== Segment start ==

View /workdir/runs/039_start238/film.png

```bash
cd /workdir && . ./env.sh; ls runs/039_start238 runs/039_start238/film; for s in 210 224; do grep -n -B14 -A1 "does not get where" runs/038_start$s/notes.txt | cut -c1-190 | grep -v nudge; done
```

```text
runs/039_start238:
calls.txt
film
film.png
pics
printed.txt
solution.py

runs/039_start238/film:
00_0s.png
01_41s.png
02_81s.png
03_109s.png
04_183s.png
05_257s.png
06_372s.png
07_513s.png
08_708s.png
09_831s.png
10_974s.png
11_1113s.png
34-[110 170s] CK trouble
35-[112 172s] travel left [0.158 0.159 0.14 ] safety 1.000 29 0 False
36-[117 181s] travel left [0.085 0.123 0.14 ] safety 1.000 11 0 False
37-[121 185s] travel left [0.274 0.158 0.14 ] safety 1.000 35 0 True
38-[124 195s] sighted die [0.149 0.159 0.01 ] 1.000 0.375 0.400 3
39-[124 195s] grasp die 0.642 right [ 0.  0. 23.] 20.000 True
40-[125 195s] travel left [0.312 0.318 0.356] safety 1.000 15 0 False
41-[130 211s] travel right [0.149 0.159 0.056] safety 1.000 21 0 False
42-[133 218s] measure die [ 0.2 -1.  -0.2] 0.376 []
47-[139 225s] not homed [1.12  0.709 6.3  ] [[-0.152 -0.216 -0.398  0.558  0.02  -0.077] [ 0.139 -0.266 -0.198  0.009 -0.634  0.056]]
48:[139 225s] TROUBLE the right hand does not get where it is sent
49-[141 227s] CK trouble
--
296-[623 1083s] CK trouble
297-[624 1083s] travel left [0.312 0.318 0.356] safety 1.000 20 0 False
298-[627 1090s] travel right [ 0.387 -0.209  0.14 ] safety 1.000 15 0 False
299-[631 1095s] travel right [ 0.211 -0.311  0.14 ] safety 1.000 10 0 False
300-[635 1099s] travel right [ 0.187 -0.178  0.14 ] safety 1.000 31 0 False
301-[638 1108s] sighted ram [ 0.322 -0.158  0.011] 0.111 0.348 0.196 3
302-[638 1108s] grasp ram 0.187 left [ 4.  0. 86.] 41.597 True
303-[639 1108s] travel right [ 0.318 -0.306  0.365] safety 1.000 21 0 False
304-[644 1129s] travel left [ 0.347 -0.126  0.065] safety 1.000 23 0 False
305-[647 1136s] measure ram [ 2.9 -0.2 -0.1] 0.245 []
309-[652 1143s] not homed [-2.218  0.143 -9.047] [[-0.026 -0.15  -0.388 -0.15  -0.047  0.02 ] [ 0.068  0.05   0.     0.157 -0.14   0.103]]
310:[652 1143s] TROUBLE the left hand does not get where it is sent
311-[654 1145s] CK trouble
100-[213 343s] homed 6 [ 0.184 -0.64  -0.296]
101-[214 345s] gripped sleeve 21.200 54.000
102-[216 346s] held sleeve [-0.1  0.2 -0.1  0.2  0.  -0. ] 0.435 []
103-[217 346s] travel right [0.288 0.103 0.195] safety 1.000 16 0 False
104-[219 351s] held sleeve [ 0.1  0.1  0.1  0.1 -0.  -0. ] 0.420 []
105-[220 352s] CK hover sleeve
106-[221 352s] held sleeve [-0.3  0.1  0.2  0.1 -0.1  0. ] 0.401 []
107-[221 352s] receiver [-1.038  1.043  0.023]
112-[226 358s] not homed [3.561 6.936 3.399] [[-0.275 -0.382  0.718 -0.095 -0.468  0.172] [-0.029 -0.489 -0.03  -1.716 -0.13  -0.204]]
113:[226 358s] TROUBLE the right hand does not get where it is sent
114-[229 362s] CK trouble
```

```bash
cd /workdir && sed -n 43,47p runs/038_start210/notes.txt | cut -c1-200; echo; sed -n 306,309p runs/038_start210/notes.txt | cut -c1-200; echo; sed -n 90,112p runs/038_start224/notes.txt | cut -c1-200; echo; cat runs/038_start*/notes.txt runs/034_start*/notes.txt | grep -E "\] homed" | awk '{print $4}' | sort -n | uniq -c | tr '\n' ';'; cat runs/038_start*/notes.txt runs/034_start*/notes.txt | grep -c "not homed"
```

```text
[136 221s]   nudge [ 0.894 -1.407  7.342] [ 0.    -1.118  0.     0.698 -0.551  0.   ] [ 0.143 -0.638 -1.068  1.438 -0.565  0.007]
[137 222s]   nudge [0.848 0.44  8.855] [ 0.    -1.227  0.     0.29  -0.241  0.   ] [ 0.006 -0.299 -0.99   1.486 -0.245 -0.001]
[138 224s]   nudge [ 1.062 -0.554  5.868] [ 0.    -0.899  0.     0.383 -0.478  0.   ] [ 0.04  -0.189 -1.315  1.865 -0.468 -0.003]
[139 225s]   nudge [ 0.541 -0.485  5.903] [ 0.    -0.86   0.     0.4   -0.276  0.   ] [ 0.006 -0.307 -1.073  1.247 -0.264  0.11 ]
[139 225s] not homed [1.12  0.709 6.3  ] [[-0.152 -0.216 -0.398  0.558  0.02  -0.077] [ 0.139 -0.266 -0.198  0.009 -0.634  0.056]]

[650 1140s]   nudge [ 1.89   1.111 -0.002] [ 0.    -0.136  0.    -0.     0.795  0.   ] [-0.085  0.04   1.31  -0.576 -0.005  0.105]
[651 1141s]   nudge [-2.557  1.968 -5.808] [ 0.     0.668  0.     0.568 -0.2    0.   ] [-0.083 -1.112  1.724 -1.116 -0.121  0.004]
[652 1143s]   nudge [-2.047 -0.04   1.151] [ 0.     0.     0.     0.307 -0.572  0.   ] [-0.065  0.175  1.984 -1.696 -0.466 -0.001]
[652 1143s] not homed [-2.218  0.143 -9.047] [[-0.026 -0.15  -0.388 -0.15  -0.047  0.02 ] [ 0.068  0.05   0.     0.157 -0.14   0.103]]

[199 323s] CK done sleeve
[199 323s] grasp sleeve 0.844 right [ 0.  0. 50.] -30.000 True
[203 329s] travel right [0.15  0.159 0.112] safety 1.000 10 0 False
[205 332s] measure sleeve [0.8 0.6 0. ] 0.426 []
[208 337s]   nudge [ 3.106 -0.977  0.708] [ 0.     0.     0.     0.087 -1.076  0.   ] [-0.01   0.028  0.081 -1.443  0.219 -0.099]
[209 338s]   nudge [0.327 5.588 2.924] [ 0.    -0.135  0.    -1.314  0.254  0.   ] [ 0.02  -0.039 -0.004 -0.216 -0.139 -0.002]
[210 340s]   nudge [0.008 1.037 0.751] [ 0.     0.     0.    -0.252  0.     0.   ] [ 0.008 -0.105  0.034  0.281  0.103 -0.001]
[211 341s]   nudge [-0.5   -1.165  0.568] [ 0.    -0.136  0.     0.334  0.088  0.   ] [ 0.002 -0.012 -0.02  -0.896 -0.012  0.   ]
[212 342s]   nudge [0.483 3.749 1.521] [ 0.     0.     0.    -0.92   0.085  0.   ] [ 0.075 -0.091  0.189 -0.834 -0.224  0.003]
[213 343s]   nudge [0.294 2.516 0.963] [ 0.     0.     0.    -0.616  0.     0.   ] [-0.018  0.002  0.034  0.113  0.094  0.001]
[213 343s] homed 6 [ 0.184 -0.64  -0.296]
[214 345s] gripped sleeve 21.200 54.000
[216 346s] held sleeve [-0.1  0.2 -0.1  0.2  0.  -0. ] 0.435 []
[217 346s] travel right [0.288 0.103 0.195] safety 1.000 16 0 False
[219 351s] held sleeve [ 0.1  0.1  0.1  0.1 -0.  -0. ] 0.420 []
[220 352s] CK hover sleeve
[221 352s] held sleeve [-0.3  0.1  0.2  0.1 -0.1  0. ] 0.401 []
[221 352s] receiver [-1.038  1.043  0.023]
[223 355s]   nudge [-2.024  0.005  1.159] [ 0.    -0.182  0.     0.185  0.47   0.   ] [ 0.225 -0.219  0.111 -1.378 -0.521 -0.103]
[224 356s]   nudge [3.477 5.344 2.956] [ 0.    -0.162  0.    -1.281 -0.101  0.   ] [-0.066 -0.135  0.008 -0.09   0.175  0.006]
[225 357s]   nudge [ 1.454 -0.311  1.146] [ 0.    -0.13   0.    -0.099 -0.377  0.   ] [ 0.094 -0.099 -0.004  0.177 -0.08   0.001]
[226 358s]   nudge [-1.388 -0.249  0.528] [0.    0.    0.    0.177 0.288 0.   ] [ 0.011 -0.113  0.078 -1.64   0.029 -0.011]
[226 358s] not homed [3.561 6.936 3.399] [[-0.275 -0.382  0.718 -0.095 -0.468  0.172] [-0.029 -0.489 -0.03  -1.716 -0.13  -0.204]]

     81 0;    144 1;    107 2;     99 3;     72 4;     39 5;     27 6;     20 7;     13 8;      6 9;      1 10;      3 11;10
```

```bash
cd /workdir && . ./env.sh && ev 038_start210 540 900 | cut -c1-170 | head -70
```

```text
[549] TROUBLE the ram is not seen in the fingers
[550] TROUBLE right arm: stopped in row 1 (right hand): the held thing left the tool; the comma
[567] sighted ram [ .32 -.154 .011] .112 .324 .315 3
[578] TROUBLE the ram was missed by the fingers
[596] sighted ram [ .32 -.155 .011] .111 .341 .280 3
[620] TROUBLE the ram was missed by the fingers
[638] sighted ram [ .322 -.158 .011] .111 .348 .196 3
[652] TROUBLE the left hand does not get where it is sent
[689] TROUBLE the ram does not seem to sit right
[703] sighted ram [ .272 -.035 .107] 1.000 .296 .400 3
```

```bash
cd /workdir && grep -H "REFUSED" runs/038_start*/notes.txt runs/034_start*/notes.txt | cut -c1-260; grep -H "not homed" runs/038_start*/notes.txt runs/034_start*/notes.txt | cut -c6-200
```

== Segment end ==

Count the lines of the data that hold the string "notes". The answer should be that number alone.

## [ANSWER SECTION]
3